Negrito waited until the song had ended, then turned off the radio and cut the engine. The night was completely silent except for the ticking of the heat in the car’s metal. The driver’s door opened with a screech like fingernails on a blackboard, and R.C. heard the tinkling of Negrito’s roweled spurs approaching the trunk.
When Negrito popped the hatch, the sweet, cool, nocturnal smell of the desert flooded the inside of the trunk. But R.C.’s sense of relief was short-lived. Negrito’s outline was silhouetted against the stars, a .45 auto strapped on his hip. “You okay, Tejano boy?” he asked. “I was worried about the way you was bouncing around in there. Here, I’m gonna get you out and explain our situation.”
Negrito grabbed R.C. by one arm and the back of his belt and slid him over the bumper, letting him drop to the ground. “See, my friend Krill has got his head up his ass about a lot of things and don’t know what’s good for himself and others lots of the time. So I got to make decisions for him.”
For no apparent reason, Negrito stopped talking and looked over his shoulder. From where he lay on the ground, R.C. could see that the car had ended up in a sandy wash, like a cul-de-sac, at the bottom of a giant hill that looked compacted of waste from a foundry. Negrito was staring into the darkness, turning his head from one side to the other. He picked up a rock and flung it up the incline and listened to it clatter back through the thinly spaced mesquite. “Maybe we got a cougar up there,” he said to R.C. “But more likely a coyote. They come around, I’m gonna shoot them. They eat carrion and carry diseases. Like some of my girlfriends in Durango. What you think of that?”
Between Negrito’s booted feet, R.C. saw an image that made his heart sink. On a level spot at the edge of the wash were at least five depressions, each of them roughly six feet long and three feet wide, the top of the depressions composed of a mixture of soil and dirt and sand and charcoal from old wildfires, all of it obviously spaded up and shaped and packed down by the blade of a shovel.
“See, I got to leave you here for a while and make some contacts,” Negrito said. “You’re gonna be safe till I get back. I like you, Tejano boy, but I got to make money and take care of my family. There’s only one question I got to ask you. When I was a little boy working on this turista ranch in Jalisco, there was a gringo there who looked just like you. After he shot pigeons all day, he made me pick them up and clean them for his supper. While I did that, he screwed my sister. You think maybe that was your father?”
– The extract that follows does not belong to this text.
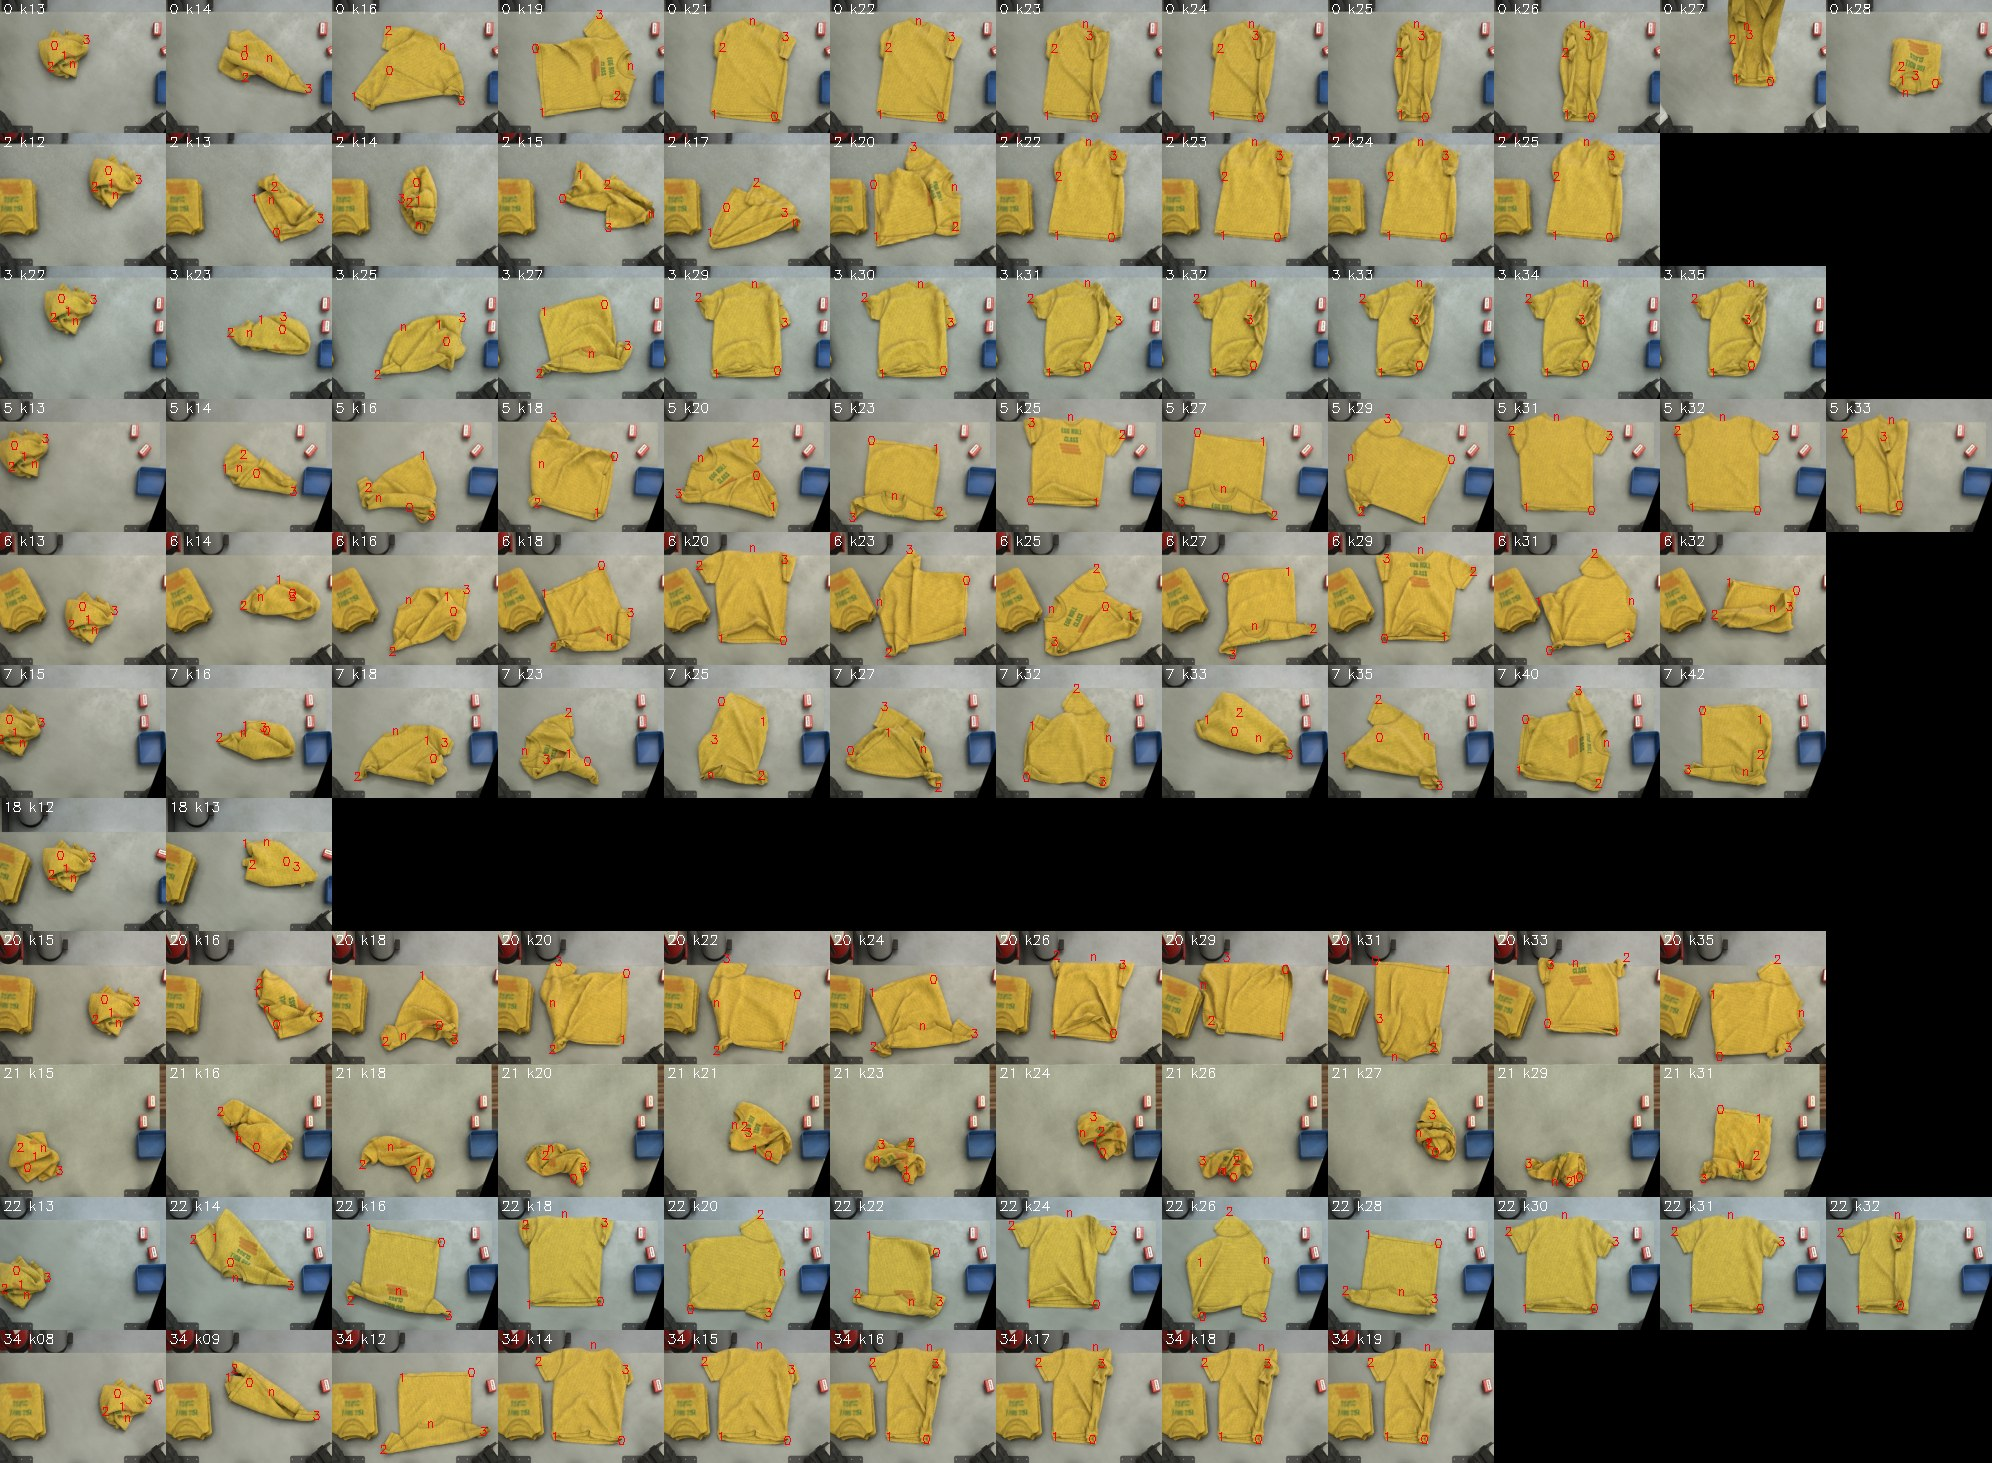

For a second, R.C. thought Negrito was going to pull the tape from his mouth so he could answer. Instead, Negrito’s head jerked around and he stared again into the darkness, his nostrils flaring as though he had caught a scent on the wind, the thumb of his right hand hooking over the butt of his holstered .45. He walked up to the flat place and stood among the row of depressions, looking from one side of the hill to the other. “¿Quién está ahí? Somebody out there want to talk to me?” he said to the wind.
He waited in the silence, then returned to the rear of the car, glancing once behind him. He squatted down and ripped the tape from R.C.’s mouth. “I’m gonna ask you this question once, no second chances,” he said. “Be honest with me, I’m gonna be honest with you. You had somebody with you tonight? Or maybe you had somebody following you? ’Cause that’s the feeling I been having all night.”
R.C. tried to think. What was the right answer? “No,” he said.